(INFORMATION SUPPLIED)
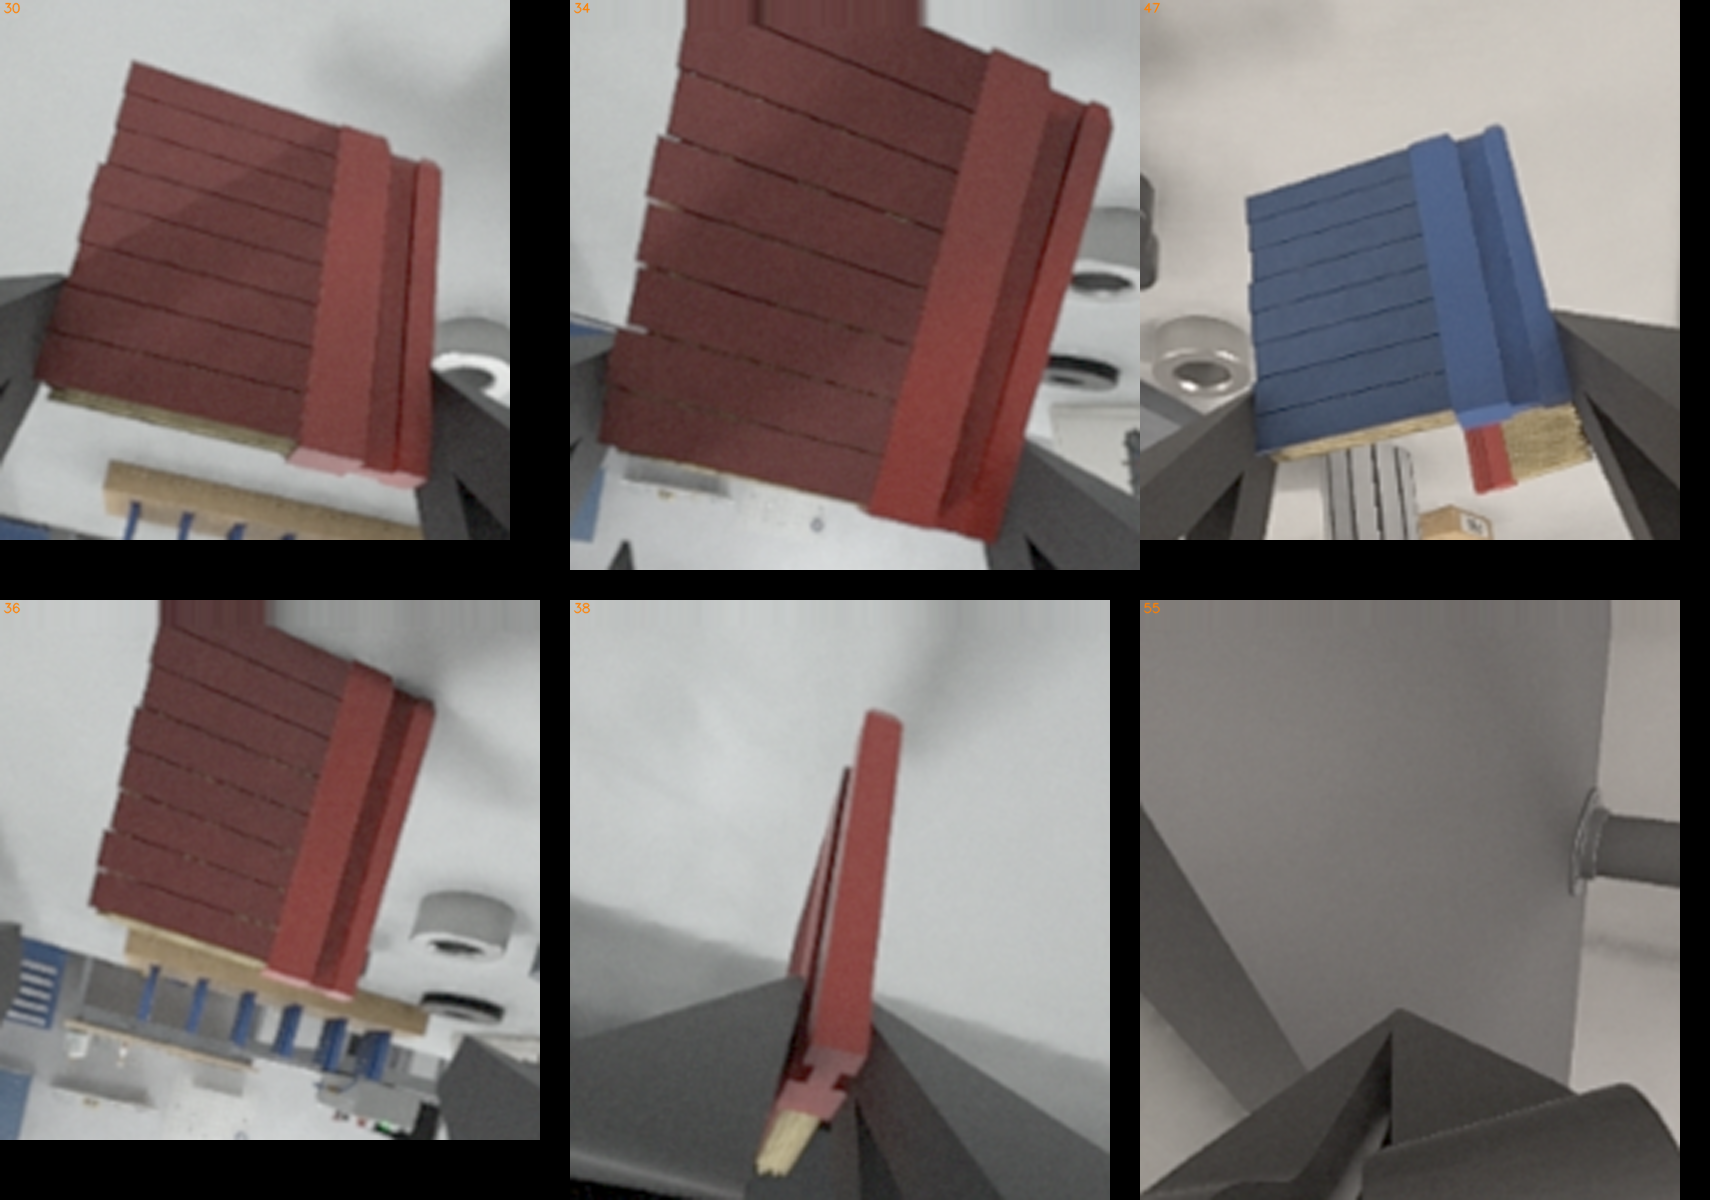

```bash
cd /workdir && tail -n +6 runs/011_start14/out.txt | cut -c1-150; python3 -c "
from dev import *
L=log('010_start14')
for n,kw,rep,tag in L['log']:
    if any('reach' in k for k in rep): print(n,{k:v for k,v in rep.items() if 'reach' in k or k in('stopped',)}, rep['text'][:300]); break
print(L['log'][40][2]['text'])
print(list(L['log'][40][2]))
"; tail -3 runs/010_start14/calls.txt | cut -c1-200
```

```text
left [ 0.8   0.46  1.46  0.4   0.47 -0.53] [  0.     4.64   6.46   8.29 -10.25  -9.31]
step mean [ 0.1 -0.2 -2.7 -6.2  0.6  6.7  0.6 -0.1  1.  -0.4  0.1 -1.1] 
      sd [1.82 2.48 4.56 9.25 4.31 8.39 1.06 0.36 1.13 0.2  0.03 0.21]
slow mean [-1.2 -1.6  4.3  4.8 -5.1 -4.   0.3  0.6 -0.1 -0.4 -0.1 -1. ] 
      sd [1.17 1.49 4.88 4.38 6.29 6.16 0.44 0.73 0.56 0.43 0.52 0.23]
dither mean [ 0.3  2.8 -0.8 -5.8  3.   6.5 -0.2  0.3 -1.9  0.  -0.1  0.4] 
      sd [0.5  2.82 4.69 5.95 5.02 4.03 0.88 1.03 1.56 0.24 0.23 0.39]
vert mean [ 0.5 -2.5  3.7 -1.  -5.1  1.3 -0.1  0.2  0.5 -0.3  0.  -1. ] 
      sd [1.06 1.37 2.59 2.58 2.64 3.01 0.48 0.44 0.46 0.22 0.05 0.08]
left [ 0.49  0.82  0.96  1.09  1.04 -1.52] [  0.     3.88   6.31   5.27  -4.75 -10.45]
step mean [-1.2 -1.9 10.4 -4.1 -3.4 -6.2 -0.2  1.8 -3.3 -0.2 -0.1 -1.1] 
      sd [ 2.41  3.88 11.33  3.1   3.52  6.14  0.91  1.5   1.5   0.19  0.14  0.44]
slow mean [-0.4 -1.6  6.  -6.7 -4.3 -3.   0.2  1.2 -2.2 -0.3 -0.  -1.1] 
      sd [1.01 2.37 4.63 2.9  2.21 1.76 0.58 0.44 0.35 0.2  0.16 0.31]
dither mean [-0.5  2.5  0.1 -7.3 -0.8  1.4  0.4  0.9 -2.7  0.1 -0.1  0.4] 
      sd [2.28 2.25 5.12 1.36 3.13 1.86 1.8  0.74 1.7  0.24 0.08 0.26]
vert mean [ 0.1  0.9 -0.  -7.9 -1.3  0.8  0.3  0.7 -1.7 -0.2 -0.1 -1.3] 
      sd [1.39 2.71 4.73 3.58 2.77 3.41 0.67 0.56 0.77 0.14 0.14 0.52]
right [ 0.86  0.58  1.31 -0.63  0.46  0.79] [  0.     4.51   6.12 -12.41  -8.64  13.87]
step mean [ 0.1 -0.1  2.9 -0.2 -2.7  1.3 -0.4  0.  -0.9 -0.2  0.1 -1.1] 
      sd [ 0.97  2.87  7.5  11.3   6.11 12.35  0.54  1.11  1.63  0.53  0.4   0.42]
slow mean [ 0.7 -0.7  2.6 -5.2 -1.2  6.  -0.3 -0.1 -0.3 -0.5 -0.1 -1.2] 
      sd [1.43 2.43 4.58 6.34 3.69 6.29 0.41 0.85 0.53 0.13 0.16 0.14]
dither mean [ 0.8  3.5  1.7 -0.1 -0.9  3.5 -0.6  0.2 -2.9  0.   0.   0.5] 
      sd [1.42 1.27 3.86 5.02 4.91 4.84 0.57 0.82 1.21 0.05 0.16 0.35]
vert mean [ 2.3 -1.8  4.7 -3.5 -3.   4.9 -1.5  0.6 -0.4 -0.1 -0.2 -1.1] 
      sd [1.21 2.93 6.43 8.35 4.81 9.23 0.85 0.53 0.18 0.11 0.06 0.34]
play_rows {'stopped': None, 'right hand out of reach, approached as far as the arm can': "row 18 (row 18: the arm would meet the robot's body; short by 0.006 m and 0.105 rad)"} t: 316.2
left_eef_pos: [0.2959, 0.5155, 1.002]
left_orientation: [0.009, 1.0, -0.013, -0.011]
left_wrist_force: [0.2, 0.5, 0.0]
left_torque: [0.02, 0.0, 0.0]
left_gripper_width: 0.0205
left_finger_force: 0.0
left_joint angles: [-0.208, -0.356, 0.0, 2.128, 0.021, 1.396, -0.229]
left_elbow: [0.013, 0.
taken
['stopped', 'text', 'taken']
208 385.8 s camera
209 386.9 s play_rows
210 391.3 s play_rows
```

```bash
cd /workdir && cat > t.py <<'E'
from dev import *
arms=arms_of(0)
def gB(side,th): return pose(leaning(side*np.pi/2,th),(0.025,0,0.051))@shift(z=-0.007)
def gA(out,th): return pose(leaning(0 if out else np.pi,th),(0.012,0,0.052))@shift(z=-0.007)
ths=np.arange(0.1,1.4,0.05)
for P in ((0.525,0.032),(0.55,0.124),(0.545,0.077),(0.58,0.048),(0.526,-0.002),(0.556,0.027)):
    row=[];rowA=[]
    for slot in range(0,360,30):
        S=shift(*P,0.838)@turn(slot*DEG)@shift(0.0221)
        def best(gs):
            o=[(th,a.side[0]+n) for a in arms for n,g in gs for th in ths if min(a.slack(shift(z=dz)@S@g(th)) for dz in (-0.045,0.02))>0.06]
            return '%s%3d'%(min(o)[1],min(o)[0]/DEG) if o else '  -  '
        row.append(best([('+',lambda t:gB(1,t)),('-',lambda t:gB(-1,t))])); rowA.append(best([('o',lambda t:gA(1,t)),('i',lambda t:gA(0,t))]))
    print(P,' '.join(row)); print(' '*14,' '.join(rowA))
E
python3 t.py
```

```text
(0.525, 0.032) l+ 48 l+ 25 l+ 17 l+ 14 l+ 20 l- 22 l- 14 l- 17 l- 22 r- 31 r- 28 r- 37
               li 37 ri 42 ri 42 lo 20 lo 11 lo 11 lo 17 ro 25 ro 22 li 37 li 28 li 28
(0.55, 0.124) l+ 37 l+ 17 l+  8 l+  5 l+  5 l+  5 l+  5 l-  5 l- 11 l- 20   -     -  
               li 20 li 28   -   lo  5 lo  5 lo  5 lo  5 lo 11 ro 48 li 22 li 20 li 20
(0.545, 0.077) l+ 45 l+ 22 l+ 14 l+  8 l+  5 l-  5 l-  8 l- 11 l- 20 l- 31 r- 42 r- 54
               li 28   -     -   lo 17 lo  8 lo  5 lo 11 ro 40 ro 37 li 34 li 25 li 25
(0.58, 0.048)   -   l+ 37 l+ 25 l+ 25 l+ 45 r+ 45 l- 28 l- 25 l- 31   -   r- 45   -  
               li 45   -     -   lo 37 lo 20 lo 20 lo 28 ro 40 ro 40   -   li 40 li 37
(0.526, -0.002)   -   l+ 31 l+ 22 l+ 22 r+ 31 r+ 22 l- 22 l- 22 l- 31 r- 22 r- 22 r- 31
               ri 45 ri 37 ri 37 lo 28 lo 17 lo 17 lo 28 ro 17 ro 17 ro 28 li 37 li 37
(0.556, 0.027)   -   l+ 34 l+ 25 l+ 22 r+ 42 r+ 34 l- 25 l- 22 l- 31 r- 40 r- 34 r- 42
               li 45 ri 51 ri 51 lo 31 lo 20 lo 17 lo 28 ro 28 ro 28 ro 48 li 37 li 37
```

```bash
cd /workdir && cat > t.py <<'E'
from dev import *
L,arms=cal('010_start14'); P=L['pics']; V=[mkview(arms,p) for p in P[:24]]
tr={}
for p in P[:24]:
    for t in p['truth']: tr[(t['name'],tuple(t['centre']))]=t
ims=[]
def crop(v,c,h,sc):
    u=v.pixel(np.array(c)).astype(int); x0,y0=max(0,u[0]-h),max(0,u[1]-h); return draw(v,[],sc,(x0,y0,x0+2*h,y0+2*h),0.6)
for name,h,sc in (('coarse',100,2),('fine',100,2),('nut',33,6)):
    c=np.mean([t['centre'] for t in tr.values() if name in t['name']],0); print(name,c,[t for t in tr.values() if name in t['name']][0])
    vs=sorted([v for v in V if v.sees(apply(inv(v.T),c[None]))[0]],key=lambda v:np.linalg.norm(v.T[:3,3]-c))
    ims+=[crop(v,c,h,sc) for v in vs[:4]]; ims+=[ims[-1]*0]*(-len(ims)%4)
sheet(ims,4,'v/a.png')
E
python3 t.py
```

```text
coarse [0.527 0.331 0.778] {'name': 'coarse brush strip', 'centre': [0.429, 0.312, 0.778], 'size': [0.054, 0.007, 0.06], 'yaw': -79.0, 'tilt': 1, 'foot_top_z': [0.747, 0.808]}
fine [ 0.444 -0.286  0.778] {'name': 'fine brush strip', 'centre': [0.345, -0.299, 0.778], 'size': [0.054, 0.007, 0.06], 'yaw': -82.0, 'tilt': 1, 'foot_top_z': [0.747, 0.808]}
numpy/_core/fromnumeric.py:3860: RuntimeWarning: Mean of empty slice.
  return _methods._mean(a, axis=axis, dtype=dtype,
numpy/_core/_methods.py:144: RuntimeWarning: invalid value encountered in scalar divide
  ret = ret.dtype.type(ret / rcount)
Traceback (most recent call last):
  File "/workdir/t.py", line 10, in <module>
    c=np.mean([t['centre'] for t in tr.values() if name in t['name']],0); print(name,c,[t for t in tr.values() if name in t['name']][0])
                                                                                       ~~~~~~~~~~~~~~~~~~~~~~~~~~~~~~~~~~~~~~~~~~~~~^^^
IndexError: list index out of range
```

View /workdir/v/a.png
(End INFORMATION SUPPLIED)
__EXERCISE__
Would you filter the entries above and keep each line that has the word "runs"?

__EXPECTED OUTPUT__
cd /workdir && tail -n +6 runs/011_start14/out.txt | cut -c1-150; python3 -c "
"; tail -3 runs/010_start14/calls.txt | cut -c1-200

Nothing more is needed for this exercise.